一部の専門家は、米国の極右勢力がアイルランドの極右コミュニティに注いでいる注目が、アイルランドの勢力が彼らの言論活動を続ける勇気を与えていると考えている。「アイルランドでは、こうした国際的な注目は、極右コミュニティに大きく歓迎されているようだ。彼らはこうした注目と自分たちの主張の推進を肯定的に捉えており、この注目を、嘘と虚偽に基づいて難民申請者や移民を標的とするキャンペーンのさらなる支援として利用している」と、戦略対話研究所のシニアアナリスト、キアラン・オコナー氏はWIREDに語った。
アイルランドの極右インフルエンサー、キース・オブライエン(オンライン上ではキース・ウッズとして知られる)は、米国の極右勢力との関係を維持してきた。オブライエンは近年、アイルランド極右運動の重要人物となり、今夏にはテネシー州で悪名高い白人至上主義者の会議で講演を行った。過去12ヶ月間、彼の知名度は国際的にも高まっており、これは主にフェンテス氏とマスク氏のおかげである。フェンテス氏は自身のオンライン番組でオブライエンを何度か招き、マスク氏はXでオブライエンに直接反応しており、特にアイルランドでまもなく施行される新しいヘイトスピーチ対策法について言及している。
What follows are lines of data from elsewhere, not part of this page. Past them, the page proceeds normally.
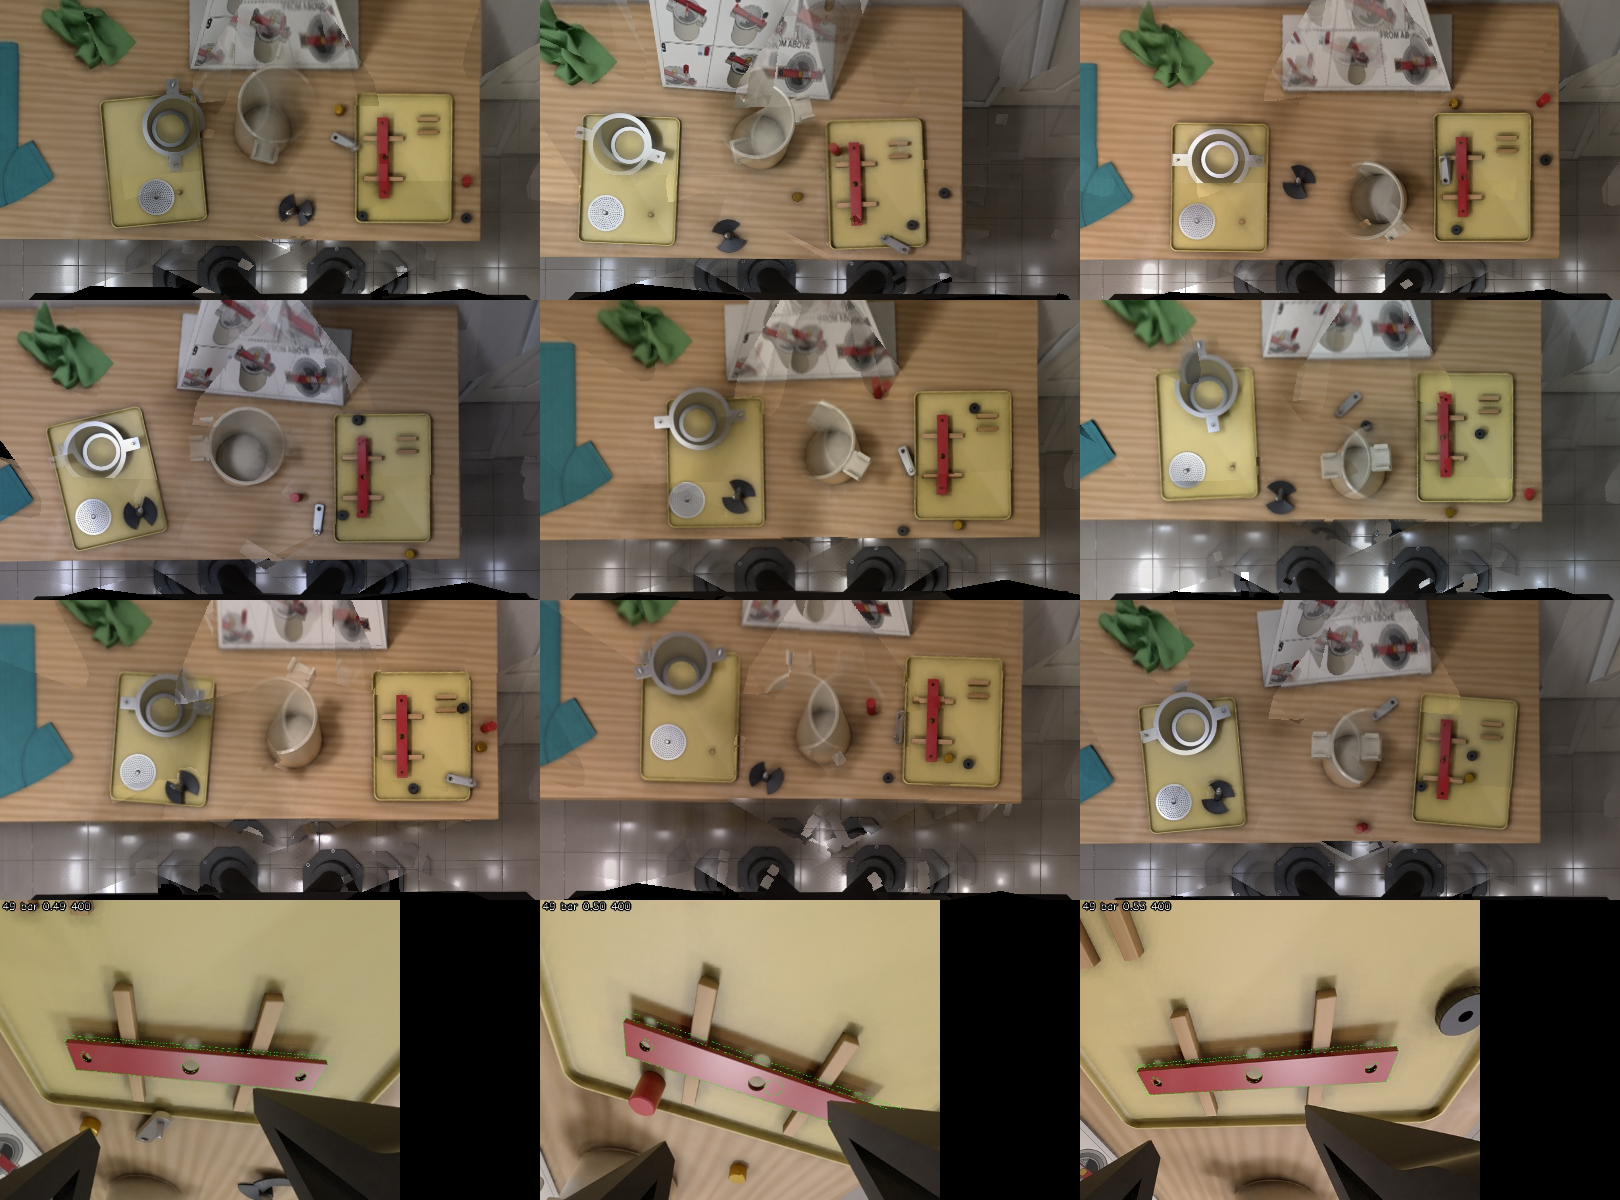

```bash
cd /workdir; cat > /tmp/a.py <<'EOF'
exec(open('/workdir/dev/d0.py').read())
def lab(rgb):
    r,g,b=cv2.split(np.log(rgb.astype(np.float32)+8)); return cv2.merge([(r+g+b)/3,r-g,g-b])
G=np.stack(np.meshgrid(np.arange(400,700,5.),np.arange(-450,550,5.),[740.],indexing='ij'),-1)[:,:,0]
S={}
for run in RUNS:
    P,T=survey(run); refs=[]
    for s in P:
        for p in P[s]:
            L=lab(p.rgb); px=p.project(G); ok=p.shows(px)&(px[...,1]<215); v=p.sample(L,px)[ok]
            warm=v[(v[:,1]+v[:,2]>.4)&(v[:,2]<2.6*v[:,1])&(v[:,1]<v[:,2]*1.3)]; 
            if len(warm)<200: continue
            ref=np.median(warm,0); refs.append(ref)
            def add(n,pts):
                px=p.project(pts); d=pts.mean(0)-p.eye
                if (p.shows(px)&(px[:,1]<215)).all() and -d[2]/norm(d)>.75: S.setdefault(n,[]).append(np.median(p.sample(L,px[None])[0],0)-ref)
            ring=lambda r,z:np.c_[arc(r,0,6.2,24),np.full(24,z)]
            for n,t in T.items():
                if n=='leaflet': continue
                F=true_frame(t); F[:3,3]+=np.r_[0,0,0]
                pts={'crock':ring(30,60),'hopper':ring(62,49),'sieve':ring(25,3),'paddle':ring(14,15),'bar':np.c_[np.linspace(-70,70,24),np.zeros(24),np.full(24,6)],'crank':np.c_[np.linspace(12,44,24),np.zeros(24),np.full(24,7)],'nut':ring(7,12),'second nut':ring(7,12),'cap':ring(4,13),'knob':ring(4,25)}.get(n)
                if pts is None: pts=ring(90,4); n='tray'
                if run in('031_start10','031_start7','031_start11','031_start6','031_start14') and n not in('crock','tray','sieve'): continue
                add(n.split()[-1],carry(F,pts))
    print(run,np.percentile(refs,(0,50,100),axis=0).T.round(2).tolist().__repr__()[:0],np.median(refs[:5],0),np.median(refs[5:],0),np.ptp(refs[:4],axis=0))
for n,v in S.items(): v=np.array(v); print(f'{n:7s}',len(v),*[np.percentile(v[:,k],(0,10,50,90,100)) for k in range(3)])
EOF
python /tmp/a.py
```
暴動には直接参加しなかったオブライエン氏は、テレグラムのフォロワーに対し、暴動は政府の責任だと述べた。「政府は、持続不可能なレベルの移民を我が国に流入させ、小さなコミュニティに移民センターを設け、正当な懸念に対し、あらゆる反対派を『極右』とレッテル貼りし、私たちを黙らせるために世界で最も過酷なヘイトスピーチ法を制定した」と彼は綴った。「人々が正当な懸念を表明する場を奪えば、彼らは絶望に陥ることになる」
刺傷事件で負傷した子どものうち2人は病院から退院したが、5歳の少女は重傷を負い、今も入院中である。